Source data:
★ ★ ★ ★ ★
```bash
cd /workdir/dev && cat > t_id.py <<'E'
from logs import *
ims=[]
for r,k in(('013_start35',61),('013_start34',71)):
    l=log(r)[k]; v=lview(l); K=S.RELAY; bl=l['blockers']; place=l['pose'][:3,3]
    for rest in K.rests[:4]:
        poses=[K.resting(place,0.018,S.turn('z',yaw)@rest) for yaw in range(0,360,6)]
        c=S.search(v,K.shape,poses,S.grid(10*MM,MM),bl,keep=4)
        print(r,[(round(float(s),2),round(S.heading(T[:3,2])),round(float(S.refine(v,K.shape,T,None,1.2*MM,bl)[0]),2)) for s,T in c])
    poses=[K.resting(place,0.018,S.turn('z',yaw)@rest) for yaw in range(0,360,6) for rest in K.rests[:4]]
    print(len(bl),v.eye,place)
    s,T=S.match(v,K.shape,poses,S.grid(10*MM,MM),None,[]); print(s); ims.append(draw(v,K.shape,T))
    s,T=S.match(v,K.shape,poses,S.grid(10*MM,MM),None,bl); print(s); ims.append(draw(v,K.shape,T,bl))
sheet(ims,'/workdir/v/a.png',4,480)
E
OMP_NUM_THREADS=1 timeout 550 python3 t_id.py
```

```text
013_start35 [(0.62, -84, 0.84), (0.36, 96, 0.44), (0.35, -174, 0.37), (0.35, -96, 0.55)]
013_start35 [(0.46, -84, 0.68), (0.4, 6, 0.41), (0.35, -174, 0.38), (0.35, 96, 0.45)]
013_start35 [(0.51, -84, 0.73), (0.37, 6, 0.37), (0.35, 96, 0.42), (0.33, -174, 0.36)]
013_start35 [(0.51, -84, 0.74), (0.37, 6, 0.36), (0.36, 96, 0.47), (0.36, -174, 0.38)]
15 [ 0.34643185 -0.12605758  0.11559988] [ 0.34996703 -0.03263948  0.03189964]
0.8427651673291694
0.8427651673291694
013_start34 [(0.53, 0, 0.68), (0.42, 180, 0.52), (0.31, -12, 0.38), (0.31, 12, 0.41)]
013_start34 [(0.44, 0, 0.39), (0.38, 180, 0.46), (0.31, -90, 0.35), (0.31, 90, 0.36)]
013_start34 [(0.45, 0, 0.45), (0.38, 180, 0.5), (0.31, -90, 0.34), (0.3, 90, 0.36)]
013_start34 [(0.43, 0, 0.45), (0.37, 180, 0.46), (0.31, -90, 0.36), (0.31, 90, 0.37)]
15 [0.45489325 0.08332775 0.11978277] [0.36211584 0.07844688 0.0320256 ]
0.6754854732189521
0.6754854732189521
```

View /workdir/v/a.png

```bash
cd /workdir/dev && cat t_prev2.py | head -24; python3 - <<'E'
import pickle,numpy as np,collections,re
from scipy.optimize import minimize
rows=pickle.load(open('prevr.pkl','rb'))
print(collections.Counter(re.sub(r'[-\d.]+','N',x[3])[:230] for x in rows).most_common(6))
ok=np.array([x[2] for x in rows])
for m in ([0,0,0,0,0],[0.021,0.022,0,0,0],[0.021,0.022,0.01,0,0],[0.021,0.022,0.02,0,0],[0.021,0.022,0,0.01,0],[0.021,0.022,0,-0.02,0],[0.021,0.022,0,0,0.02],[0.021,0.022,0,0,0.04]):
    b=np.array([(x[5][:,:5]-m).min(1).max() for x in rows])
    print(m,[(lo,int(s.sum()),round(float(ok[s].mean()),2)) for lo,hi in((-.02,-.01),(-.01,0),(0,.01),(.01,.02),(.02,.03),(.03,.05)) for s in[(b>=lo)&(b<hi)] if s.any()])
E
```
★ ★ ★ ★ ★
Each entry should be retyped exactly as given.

```bash
cd /workdir/dev && cat > t_id.py <<'E'
from logs import *
ims=[]
for r,k in(('013_start35',61),('013_start34',71)):
    l=log(r)[k]; v=lview(l); K=S.RELAY; bl=l['blockers']; place=l['pose'][:3,3]
    for rest in K.rests[:4]:
        poses=[K.resting(place,0.018,S.turn('z',yaw)@rest) for yaw in range(0,360,6)]
        c=S.search(v,K.shape,poses,S.grid(10*MM,MM),bl,keep=4)
        print(r,[(round(float(s),2),round(S.heading(T[:3,2])),round(float(S.refine(v,K.shape,T,None,1.2*MM,bl)[0]),2)) for s,T in c])
    poses=[K.resting(place,0.018,S.turn('z',yaw)@rest) for yaw in range(0,360,6) for rest in K.rests[:4]]
    print(len(bl),v.eye,place)
    s,T=S.match(v,K.shape,poses,S.grid(10*MM,MM),None,[]); print(s); ims.append(draw(v,K.shape,T))
    s,T=S.match(v,K.shape,poses,S.grid(10*MM,MM),None,bl); print(s); ims.append(draw(v,K.shape,T,bl))
sheet(ims,'/workdir/v/a.png',4,480)
E
OMP_NUM_THREADS=1 timeout 550 python3 t_id.py
```

```text
013_start35 [(0.62, -84, 0.84), (0.36, 96, 0.44), (0.35, -174, 0.37), (0.35, -96, 0.55)]
013_start35 [(0.46, -84, 0.68), (0.4, 6, 0.41), (0.35, -174, 0.38), (0.35, 96, 0.45)]
013_start35 [(0.51, -84, 0.73), (0.37, 6, 0.37), (0.35, 96, 0.42), (0.33, -174, 0.36)]
013_start35 [(0.51, -84, 0.74), (0.37, 6, 0.36), (0.36, 96, 0.47), (0.36, -174, 0.38)]
15 [ 0.34643185 -0.12605758  0.11559988] [ 0.34996703 -0.03263948  0.03189964]
0.8427651673291694
0.8427651673291694
013_start34 [(0.53, 0, 0.68), (0.42, 180, 0.52), (0.31, -12, 0.38), (0.31, 12, 0.41)]
013_start34 [(0.44, 0, 0.39), (0.38, 180, 0.46), (0.31, -90, 0.35), (0.31, 90, 0.36)]
013_start34 [(0.45, 0, 0.45), (0.38, 180, 0.5), (0.31, -90, 0.34), (0.3, 90, 0.36)]
013_start34 [(0.43, 0, 0.45), (0.37, 180, 0.46), (0.31, -90, 0.36), (0.31, 90, 0.37)]
15 [0.45489325 0.08332775 0.11978277] [0.36211584 0.07844688 0.0320256 ]
0.6754854732189521
0.6754854732189521
```

View /workdir/v/a.png

```bash
cd /workdir/dev && cat t_prev2.py | head -24; python3 - <<'E'
import pickle,numpy as np,collections,re
from scipy.optimize import minimize
rows=pickle.load(open('prevr.pkl','rb'))
print(collections.Counter(re.sub(r'[-\d.]+','N',x[3])[:230] for x in rows).most_common(6))
ok=np.array([x[2] for x in rows])
for m in ([0,0,0,0,0],[0.021,0.022,0,0,0],[0.021,0.022,0.01,0,0],[0.021,0.022,0.02,0,0],[0.021,0.022,0,0.01,0],[0.021,0.022,0,-0.02,0],[0.021,0.022,0,0,0.02],[0.021,0.022,0,0,0.04]):
    b=np.array([(x[5][:,:5]-m).min(1).max() for x in rows])
    print(m,[(lo,int(s.sum()),round(float(ok[s].mean()),2)) for lo,hi in((-.02,-.01),(-.01,0),(0,.01),(.01,.02),(.02,.03),(.03,.05)) for s in[(b>=lo)&(b<hi)] if s.any()])
E
```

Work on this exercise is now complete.